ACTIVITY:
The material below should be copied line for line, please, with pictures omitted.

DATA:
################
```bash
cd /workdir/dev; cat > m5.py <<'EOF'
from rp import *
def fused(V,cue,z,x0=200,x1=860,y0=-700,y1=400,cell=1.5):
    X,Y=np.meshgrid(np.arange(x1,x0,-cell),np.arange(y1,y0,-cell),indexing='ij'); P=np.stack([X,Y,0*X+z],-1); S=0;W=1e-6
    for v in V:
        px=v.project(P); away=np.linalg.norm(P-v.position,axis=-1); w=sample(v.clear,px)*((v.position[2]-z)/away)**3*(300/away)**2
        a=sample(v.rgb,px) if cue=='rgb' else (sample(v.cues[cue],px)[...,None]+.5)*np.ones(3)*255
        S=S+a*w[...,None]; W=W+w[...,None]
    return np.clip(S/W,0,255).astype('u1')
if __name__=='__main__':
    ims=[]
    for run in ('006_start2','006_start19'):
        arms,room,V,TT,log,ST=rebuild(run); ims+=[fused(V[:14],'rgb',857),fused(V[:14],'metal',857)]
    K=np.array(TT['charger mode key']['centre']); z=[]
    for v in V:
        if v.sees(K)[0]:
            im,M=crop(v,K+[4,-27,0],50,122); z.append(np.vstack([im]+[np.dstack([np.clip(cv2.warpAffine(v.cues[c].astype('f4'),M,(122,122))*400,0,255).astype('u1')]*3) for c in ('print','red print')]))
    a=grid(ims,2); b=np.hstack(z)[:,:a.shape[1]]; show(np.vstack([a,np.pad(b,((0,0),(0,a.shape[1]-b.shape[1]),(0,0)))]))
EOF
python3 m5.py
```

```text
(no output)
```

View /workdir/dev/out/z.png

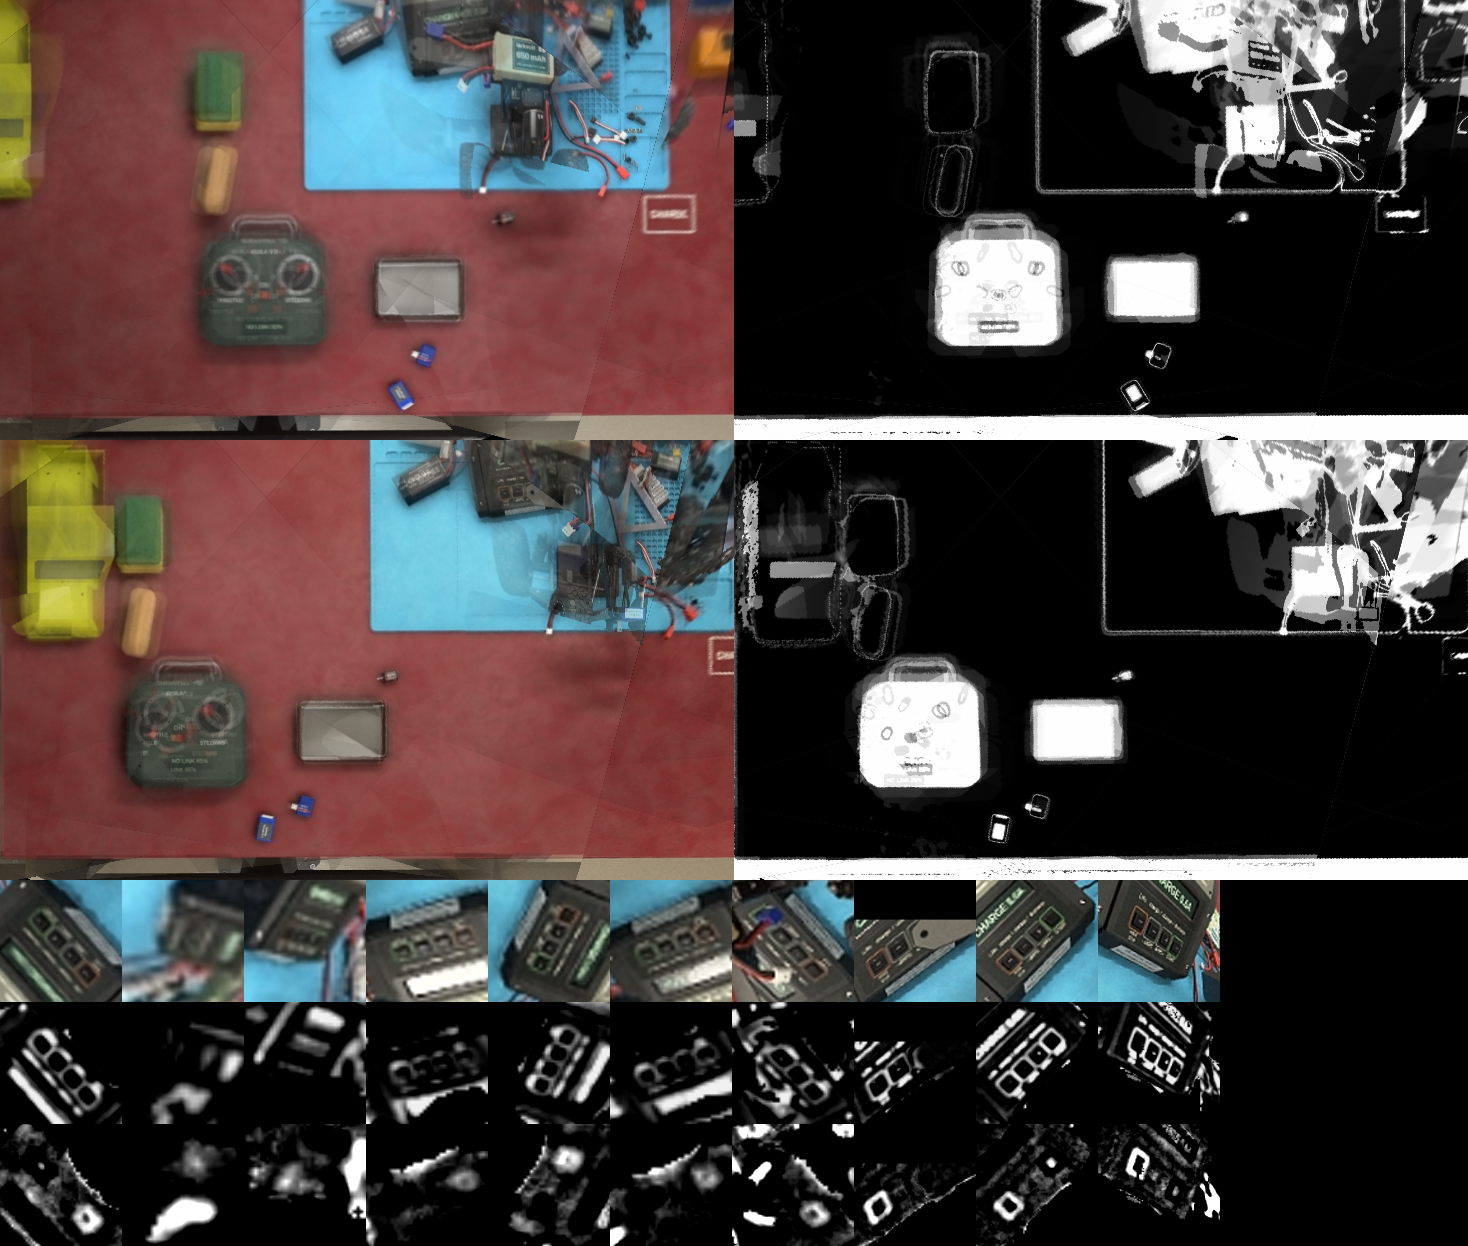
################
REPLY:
```bash
cd /workdir/dev; cat > m5.py <<'EOF'
from rp import *
def fused(V,cue,z,x0=200,x1=860,y0=-700,y1=400,cell=1.5):
    X,Y=np.meshgrid(np.arange(x1,x0,-cell),np.arange(y1,y0,-cell),indexing='ij'); P=np.stack([X,Y,0*X+z],-1); S=0;W=1e-6
    for v in V:
        px=v.project(P); away=np.linalg.norm(P-v.position,axis=-1); w=sample(v.clear,px)*((v.position[2]-z)/away)**3*(300/away)**2
        a=sample(v.rgb,px) if cue=='rgb' else (sample(v.cues[cue],px)[...,None]+.5)*np.ones(3)*255
        S=S+a*w[...,None]; W=W+w[...,None]
    return np.clip(S/W,0,255).astype('u1')
if __name__=='__main__':
    ims=[]
    for run in ('006_start2','006_start19'):
        arms,room,V,TT,log,ST=rebuild(run); ims+=[fused(V[:14],'rgb',857),fused(V[:14],'metal',857)]
    K=np.array(TT['charger mode key']['centre']); z=[]
    for v in V:
        if v.sees(K)[0]:
            im,M=crop(v,K+[4,-27,0],50,122); z.append(np.vstack([im]+[np.dstack([np.clip(cv2.warpAffine(v.cues[c].astype('f4'),M,(122,122))*400,0,255).astype('u1')]*3) for c in ('print','red print')]))
    a=grid(ims,2); b=np.hstack(z)[:,:a.shape[1]]; show(np.vstack([a,np.pad(b,((0,0),(0,a.shape[1]-b.shape[1]),(0,0)))]))
EOF
python3 m5.py
```

```text
(no output)
```

View /workdir/dev/out/z.png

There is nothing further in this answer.